Normalcy bias is the tendency to assume that the world will keep working the way it has always worked, even when you are looking directly at evidence that something has structurally changed.

You have seen this before. In March 2020, Indian retail investors watched COVID-19 spread across Europe and assumed Indian markets would hold up because "India is different." Nifty fell 38% in 23 trading sessions. In February 2022, traders watched Russian troops mass on the Ukrainian border and assumed it was posturing. Crude spiked to $130 in two weeks. Every time, the assumption was the same. This is temporary. Things will go back to normal.

The problem is not that they were wrong about recovery. Markets did recover in both cases. The problem is that the recovery timeline, the sectors that recovered, and the magnitude of the recovery were completely different from what normalcy bias predicted. If you held the same portfolio through COVID and through the Russia-Ukraine oil shock, you got different outcomes each time, not because of market randomness but because the underlying risk had changed.

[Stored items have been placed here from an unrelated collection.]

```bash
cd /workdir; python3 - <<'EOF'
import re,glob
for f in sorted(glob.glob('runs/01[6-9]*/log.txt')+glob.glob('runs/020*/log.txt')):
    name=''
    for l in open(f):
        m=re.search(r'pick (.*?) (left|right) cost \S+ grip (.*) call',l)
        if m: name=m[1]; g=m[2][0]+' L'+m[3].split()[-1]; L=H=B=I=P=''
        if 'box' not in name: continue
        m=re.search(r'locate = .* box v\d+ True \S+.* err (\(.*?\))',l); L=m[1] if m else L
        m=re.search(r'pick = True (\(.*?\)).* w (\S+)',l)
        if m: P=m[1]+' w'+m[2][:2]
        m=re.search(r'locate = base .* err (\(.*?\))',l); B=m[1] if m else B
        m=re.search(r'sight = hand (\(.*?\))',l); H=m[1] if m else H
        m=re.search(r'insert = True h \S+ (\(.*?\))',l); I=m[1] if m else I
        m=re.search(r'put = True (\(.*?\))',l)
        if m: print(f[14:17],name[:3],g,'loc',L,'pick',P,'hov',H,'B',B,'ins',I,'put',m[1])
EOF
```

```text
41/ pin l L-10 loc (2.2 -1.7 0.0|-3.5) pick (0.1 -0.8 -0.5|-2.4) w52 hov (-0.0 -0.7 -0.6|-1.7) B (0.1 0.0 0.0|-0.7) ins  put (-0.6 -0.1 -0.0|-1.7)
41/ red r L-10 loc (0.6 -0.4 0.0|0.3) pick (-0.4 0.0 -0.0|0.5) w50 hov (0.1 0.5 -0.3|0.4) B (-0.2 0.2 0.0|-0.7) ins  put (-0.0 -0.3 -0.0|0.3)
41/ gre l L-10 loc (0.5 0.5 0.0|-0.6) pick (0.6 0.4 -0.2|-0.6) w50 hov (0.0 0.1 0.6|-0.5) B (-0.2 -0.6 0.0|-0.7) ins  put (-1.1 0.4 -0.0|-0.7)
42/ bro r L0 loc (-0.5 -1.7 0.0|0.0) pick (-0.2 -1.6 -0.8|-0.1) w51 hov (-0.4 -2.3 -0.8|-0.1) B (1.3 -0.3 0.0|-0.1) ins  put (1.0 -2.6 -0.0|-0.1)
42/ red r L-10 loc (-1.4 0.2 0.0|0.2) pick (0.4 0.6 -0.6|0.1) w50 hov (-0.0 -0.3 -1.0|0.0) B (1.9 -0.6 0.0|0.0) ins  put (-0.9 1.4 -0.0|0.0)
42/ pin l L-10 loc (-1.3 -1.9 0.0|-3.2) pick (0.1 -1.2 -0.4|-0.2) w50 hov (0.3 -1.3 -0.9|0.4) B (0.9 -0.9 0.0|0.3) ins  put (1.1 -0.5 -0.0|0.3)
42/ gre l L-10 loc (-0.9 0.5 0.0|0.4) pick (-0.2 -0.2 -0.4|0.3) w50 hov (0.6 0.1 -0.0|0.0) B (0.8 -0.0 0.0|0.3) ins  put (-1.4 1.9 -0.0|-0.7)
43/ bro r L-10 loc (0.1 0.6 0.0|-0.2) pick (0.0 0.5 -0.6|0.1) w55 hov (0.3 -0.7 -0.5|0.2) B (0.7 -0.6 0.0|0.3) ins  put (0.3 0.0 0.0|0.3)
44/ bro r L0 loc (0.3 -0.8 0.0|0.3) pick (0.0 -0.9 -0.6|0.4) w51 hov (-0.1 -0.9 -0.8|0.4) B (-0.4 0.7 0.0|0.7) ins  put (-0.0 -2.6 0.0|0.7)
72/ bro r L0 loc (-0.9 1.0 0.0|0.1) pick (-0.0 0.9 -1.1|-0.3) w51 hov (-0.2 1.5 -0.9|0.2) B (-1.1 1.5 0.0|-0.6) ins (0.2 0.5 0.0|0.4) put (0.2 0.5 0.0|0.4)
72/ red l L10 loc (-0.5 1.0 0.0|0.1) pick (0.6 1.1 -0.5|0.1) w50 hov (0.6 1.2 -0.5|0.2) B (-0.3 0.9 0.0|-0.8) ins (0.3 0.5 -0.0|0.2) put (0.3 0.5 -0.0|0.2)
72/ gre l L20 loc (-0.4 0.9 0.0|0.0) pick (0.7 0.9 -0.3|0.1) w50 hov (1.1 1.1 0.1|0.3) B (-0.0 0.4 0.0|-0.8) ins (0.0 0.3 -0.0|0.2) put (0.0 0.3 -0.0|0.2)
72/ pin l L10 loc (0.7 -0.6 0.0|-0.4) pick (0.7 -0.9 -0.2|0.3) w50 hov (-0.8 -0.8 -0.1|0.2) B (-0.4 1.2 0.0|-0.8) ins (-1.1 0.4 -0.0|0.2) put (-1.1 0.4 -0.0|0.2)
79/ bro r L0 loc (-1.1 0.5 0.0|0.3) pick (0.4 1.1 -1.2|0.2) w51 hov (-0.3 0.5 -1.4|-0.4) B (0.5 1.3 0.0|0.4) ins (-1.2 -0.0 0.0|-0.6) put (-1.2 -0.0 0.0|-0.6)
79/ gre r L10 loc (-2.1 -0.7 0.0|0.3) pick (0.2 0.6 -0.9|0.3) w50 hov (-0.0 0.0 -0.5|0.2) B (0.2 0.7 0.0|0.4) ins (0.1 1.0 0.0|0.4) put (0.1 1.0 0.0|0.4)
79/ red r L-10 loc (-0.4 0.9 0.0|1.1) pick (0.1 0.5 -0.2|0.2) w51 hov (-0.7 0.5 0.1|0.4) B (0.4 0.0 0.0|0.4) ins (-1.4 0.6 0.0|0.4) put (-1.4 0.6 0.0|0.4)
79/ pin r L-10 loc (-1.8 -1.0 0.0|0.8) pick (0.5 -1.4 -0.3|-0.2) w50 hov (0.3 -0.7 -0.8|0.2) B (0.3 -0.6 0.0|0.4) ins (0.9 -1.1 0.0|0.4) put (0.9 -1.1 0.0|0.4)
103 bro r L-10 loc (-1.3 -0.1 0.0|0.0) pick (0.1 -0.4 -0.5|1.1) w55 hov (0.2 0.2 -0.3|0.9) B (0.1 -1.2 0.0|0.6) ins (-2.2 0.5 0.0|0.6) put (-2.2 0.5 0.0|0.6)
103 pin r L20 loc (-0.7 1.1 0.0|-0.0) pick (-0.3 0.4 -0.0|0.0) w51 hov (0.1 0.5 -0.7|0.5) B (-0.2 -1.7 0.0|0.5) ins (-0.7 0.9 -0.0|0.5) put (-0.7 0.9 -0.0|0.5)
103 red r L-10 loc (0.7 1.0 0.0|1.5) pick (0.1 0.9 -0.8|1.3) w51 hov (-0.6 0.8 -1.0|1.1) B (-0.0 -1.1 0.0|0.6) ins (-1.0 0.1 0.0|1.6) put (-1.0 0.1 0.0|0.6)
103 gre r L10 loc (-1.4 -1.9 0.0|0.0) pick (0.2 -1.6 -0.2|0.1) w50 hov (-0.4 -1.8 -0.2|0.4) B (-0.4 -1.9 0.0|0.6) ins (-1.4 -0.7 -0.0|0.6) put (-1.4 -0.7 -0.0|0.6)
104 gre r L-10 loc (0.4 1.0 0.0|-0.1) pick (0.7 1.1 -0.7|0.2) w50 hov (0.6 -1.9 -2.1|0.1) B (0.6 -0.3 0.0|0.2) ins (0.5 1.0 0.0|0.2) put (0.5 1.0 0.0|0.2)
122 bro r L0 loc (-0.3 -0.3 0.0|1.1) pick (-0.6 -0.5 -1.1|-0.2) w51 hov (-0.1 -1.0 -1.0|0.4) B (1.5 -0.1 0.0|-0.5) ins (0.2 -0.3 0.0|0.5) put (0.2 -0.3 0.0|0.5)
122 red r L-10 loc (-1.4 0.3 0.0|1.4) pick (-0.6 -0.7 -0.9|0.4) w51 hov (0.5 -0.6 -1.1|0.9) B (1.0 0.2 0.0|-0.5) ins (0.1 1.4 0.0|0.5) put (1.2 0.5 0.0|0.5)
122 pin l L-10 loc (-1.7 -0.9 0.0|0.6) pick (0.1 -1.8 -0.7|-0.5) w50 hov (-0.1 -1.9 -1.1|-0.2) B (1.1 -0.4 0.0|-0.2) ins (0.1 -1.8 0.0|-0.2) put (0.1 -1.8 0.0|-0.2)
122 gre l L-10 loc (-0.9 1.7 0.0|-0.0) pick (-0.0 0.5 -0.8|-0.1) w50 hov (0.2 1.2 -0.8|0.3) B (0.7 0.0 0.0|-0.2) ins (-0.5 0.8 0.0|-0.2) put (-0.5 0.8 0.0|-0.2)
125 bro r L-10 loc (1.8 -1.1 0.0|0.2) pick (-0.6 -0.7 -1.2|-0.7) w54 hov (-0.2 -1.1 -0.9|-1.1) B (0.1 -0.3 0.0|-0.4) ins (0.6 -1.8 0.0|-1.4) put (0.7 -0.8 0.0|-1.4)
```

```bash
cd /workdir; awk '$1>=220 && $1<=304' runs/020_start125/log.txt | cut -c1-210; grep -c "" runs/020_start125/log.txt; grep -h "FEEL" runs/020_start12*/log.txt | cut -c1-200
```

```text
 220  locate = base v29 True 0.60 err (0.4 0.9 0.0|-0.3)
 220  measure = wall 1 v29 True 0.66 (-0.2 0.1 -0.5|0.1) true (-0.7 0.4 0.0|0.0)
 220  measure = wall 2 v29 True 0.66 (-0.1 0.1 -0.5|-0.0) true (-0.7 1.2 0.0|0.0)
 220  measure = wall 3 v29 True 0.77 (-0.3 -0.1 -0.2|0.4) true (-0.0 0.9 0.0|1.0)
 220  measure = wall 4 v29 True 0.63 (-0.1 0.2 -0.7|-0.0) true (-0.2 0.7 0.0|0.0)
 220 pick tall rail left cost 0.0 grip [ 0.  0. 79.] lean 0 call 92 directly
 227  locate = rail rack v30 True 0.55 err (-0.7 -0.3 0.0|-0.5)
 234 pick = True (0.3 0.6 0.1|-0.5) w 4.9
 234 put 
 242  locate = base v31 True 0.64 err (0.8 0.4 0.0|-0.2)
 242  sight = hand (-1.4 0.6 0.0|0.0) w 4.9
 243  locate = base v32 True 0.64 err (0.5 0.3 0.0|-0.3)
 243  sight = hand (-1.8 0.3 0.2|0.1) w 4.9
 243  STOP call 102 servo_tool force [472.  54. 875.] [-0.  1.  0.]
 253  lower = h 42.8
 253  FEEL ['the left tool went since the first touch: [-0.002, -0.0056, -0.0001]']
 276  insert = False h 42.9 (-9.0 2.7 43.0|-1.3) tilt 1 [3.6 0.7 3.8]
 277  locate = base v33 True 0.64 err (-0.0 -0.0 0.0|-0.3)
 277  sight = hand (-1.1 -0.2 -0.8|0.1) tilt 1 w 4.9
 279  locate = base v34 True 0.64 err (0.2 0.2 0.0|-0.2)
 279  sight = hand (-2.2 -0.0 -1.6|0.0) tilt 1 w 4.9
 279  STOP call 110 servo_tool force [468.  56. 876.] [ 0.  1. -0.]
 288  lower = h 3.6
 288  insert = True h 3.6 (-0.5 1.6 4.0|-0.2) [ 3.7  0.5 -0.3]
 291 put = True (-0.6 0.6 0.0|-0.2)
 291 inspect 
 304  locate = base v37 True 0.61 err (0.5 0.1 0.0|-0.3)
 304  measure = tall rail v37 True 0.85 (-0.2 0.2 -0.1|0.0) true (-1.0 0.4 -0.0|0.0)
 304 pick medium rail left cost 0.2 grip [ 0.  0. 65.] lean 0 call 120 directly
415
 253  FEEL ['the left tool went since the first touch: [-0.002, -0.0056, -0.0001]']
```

Right now, normalcy bias is telling you two things at once:

  1. The Russia waiver will probably get extended.
  2. The Hormuz blockade will probably resolve diplomatically.

Both might be true eventually. But "eventually" is doing a lot of work in that sentence. And "probably" is doing even more. If you are making portfolio decisions based on two simultaneous "probably" assumptions, you are compounding uncertainty, not reducing it. The probability that both resolve quickly is lower than the probability that either one resolves quickly. That is basic multiplication. And your portfolio is priced for the optimistic compound probability, not the realistic individual ones.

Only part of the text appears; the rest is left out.